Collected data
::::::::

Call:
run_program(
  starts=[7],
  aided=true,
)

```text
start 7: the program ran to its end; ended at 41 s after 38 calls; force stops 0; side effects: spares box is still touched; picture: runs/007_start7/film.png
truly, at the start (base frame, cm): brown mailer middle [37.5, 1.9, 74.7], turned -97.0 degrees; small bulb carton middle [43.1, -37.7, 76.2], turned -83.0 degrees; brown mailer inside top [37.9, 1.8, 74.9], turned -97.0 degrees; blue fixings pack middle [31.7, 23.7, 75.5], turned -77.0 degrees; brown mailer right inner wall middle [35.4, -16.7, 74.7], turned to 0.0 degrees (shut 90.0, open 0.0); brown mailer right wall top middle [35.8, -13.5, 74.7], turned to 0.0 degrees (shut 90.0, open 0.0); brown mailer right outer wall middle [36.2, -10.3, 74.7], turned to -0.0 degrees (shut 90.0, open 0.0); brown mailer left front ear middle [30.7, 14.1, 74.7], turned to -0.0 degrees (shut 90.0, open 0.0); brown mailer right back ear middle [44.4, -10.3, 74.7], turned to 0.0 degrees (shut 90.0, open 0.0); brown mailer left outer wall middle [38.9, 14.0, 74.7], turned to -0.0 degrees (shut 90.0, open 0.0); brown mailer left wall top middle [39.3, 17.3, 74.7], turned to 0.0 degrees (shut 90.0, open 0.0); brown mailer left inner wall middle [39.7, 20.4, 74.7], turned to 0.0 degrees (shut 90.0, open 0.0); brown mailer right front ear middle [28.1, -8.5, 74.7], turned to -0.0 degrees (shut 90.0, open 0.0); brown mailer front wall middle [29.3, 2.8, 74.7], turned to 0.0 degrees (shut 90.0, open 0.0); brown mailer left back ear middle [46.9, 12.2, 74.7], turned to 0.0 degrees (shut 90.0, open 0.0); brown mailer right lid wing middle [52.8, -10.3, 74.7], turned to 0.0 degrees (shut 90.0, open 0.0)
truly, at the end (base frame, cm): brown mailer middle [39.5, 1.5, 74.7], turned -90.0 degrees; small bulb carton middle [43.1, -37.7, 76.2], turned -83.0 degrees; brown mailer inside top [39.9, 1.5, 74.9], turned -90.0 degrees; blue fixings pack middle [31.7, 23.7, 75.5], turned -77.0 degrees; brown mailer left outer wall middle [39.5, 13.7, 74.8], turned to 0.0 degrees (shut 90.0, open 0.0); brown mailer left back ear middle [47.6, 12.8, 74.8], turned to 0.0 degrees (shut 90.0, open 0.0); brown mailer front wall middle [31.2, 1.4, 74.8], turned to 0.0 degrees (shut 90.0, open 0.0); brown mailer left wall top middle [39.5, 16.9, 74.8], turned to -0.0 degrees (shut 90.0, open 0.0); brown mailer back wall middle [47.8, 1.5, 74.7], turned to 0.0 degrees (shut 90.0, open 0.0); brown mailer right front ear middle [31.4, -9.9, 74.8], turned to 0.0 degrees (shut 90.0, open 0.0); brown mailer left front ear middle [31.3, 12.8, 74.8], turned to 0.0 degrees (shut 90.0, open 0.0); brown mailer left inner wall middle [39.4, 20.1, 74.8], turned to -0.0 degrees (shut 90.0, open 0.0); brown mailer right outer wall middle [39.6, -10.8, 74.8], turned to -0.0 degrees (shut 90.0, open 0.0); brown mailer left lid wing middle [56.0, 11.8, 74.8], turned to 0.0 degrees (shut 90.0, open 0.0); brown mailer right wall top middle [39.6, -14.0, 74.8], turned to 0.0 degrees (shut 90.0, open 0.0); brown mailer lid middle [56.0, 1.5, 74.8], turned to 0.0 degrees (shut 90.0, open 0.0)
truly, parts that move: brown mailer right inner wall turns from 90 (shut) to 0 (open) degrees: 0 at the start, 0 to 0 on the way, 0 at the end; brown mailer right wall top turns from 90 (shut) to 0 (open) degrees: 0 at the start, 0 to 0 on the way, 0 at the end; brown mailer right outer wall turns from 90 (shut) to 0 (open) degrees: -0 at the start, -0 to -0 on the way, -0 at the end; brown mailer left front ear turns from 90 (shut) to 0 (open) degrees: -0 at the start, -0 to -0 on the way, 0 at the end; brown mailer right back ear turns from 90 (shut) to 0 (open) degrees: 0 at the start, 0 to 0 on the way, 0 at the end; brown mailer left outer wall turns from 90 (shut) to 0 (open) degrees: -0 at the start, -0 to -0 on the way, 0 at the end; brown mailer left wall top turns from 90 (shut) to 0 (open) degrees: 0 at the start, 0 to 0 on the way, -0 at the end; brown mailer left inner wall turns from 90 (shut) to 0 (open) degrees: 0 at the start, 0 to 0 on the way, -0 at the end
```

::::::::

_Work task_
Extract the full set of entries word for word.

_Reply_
Call:
run_program(
  starts=[7],
  aided=true,
)

```text
start 7: the program ran to its end; ended at 41 s after 38 calls; force stops 0; side effects: spares box is still touched; picture: runs/007_start7/film.png
truly, at the start (base frame, cm): brown mailer middle [37.5, 1.9, 74.7], turned -97.0 degrees; small bulb carton middle [43.1, -37.7, 76.2], turned -83.0 degrees; brown mailer inside top [37.9, 1.8, 74.9], turned -97.0 degrees; blue fixings pack middle [31.7, 23.7, 75.5], turned -77.0 degrees; brown mailer right inner wall middle [35.4, -16.7, 74.7], turned to 0.0 degrees (shut 90.0, open 0.0); brown mailer right wall top middle [35.8, -13.5, 74.7], turned to 0.0 degrees (shut 90.0, open 0.0); brown mailer right outer wall middle [36.2, -10.3, 74.7], turned to -0.0 degrees (shut 90.0, open 0.0); brown mailer left front ear middle [30.7, 14.1, 74.7], turned to -0.0 degrees (shut 90.0, open 0.0); brown mailer right back ear middle [44.4, -10.3, 74.7], turned to 0.0 degrees (shut 90.0, open 0.0); brown mailer left outer wall middle [38.9, 14.0, 74.7], turned to -0.0 degrees (shut 90.0, open 0.0); brown mailer left wall top middle [39.3, 17.3, 74.7], turned to 0.0 degrees (shut 90.0, open 0.0); brown mailer left inner wall middle [39.7, 20.4, 74.7], turned to 0.0 degrees (shut 90.0, open 0.0); brown mailer right front ear middle [28.1, -8.5, 74.7], turned to -0.0 degrees (shut 90.0, open 0.0); brown mailer front wall middle [29.3, 2.8, 74.7], turned to 0.0 degrees (shut 90.0, open 0.0); brown mailer left back ear middle [46.9, 12.2, 74.7], turned to 0.0 degrees (shut 90.0, open 0.0); brown mailer right lid wing middle [52.8, -10.3, 74.7], turned to 0.0 degrees (shut 90.0, open 0.0)
truly, at the end (base frame, cm): brown mailer middle [39.5, 1.5, 74.7], turned -90.0 degrees; small bulb carton middle [43.1, -37.7, 76.2], turned -83.0 degrees; brown mailer inside top [39.9, 1.5, 74.9], turned -90.0 degrees; blue fixings pack middle [31.7, 23.7, 75.5], turned -77.0 degrees; brown mailer left outer wall middle [39.5, 13.7, 74.8], turned to 0.0 degrees (shut 90.0, open 0.0); brown mailer left back ear middle [47.6, 12.8, 74.8], turned to 0.0 degrees (shut 90.0, open 0.0); brown mailer front wall middle [31.2, 1.4, 74.8], turned to 0.0 degrees (shut 90.0, open 0.0); brown mailer left wall top middle [39.5, 16.9, 74.8], turned to -0.0 degrees (shut 90.0, open 0.0); brown mailer back wall middle [47.8, 1.5, 74.7], turned to 0.0 degrees (shut 90.0, open 0.0); brown mailer right front ear middle [31.4, -9.9, 74.8], turned to 0.0 degrees (shut 90.0, open 0.0); brown mailer left front ear middle [31.3, 12.8, 74.8], turned to 0.0 degrees (shut 90.0, open 0.0); brown mailer left inner wall middle [39.4, 20.1, 74.8], turned to -0.0 degrees (shut 90.0, open 0.0); brown mailer right outer wall middle [39.6, -10.8, 74.8], turned to -0.0 degrees (shut 90.0, open 0.0); brown mailer left lid wing middle [56.0, 11.8, 74.8], turned to 0.0 degrees (shut 90.0, open 0.0); brown mailer right wall top middle [39.6, -14.0, 74.8], turned to 0.0 degrees (shut 90.0, open 0.0); brown mailer lid middle [56.0, 1.5, 74.8], turned to 0.0 degrees (shut 90.0, open 0.0)
truly, parts that move: brown mailer right inner wall turns from 90 (shut) to 0 (open) degrees: 0 at the start, 0 to 0 on the way, 0 at the end; brown mailer right wall top turns from 90 (shut) to 0 (open) degrees: 0 at the start, 0 to 0 on the way, 0 at the end; brown mailer right outer wall turns from 90 (shut) to 0 (open) degrees: -0 at the start, -0 to -0 on the way, -0 at the end; brown mailer left front ear turns from 90 (shut) to 0 (open) degrees: -0 at the start, -0 to -0 on the way, 0 at the end; brown mailer right back ear turns from 90 (shut) to 0 (open) degrees: 0 at the start, 0 to 0 on the way, 0 at the end; brown mailer left outer wall turns from 90 (shut) to 0 (open) degrees: -0 at the start, -0 to -0 on the way, 0 at the end; brown mailer left wall top turns from 90 (shut) to 0 (open) degrees: 0 at the start, 0 to 0 on the way, -0 at the end; brown mailer left inner wall turns from 90 (shut) to 0 (open) degrees: 0 at the start, 0 to 0 on the way, -0 at the end
```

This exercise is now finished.